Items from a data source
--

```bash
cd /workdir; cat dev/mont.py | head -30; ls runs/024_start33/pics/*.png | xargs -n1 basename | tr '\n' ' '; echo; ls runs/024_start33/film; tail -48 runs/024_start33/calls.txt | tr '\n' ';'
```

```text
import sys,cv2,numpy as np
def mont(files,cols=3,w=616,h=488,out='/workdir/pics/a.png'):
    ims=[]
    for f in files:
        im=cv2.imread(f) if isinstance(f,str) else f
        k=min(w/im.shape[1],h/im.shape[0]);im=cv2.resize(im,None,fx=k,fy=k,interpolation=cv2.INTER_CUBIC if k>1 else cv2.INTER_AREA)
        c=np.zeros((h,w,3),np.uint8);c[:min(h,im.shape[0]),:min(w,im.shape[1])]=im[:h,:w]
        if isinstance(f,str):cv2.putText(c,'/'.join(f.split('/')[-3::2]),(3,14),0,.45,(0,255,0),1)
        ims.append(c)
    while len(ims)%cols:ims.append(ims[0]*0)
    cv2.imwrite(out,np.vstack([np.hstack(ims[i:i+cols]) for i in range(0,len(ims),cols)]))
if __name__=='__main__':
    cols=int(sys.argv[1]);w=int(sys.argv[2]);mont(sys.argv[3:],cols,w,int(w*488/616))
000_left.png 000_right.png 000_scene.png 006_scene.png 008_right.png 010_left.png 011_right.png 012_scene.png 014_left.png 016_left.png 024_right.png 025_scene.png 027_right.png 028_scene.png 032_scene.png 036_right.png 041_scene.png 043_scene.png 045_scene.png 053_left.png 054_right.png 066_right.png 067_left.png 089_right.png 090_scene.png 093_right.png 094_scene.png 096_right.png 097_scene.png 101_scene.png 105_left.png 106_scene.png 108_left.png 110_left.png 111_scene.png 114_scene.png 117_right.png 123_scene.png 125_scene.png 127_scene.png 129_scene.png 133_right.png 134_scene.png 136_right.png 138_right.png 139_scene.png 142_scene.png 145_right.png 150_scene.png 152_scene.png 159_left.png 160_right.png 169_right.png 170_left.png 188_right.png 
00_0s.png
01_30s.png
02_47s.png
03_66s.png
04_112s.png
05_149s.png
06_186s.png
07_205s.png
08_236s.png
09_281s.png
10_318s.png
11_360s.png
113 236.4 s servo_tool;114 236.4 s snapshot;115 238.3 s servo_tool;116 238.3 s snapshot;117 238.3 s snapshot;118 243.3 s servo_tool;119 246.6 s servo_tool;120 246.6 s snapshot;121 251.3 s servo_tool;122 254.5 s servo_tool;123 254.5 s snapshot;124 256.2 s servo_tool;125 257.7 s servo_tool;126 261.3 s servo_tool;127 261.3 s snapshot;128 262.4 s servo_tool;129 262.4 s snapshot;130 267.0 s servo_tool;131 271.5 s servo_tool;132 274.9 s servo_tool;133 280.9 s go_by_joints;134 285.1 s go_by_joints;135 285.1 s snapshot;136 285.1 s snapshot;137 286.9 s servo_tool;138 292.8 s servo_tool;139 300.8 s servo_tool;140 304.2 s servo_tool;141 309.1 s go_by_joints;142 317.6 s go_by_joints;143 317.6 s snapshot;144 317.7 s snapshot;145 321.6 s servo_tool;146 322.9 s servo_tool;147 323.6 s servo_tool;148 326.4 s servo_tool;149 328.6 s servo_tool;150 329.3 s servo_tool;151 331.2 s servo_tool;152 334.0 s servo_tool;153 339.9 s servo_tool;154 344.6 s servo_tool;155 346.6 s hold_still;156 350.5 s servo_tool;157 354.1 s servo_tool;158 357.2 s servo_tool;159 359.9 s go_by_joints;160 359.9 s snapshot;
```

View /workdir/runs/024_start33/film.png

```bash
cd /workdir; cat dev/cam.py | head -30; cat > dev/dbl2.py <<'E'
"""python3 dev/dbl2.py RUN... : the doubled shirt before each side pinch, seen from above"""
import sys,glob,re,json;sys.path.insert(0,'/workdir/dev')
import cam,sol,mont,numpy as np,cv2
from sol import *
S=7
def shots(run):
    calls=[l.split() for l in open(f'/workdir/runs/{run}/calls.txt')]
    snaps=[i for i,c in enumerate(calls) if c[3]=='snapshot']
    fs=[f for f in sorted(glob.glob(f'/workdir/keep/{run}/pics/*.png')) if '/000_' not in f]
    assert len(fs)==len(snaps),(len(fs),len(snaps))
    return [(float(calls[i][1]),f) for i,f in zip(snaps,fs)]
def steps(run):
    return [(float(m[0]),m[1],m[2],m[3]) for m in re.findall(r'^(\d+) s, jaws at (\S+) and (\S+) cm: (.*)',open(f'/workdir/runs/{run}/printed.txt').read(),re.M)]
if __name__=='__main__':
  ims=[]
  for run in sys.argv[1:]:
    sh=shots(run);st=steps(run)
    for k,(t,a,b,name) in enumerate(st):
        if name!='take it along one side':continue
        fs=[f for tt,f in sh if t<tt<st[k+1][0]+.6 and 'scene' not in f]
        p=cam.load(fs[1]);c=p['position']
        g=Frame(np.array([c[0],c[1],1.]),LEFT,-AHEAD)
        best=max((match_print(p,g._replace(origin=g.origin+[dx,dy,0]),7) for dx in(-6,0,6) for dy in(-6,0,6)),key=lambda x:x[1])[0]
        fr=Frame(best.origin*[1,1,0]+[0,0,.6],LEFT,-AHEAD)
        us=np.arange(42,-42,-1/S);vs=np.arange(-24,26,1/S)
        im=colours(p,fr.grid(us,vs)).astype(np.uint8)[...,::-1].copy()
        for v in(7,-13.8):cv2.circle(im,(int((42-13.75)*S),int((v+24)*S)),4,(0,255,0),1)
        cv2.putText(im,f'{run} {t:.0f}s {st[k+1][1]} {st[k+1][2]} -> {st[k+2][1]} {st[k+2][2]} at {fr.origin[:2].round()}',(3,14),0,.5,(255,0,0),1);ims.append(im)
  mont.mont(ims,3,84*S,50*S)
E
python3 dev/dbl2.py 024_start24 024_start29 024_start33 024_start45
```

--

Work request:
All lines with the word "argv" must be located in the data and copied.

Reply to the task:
    cols=int(sys.argv[1]);w=int(sys.argv[2]);mont(sys.argv[3:],cols,w,int(w*488/616))
  for run in sys.argv[1:]:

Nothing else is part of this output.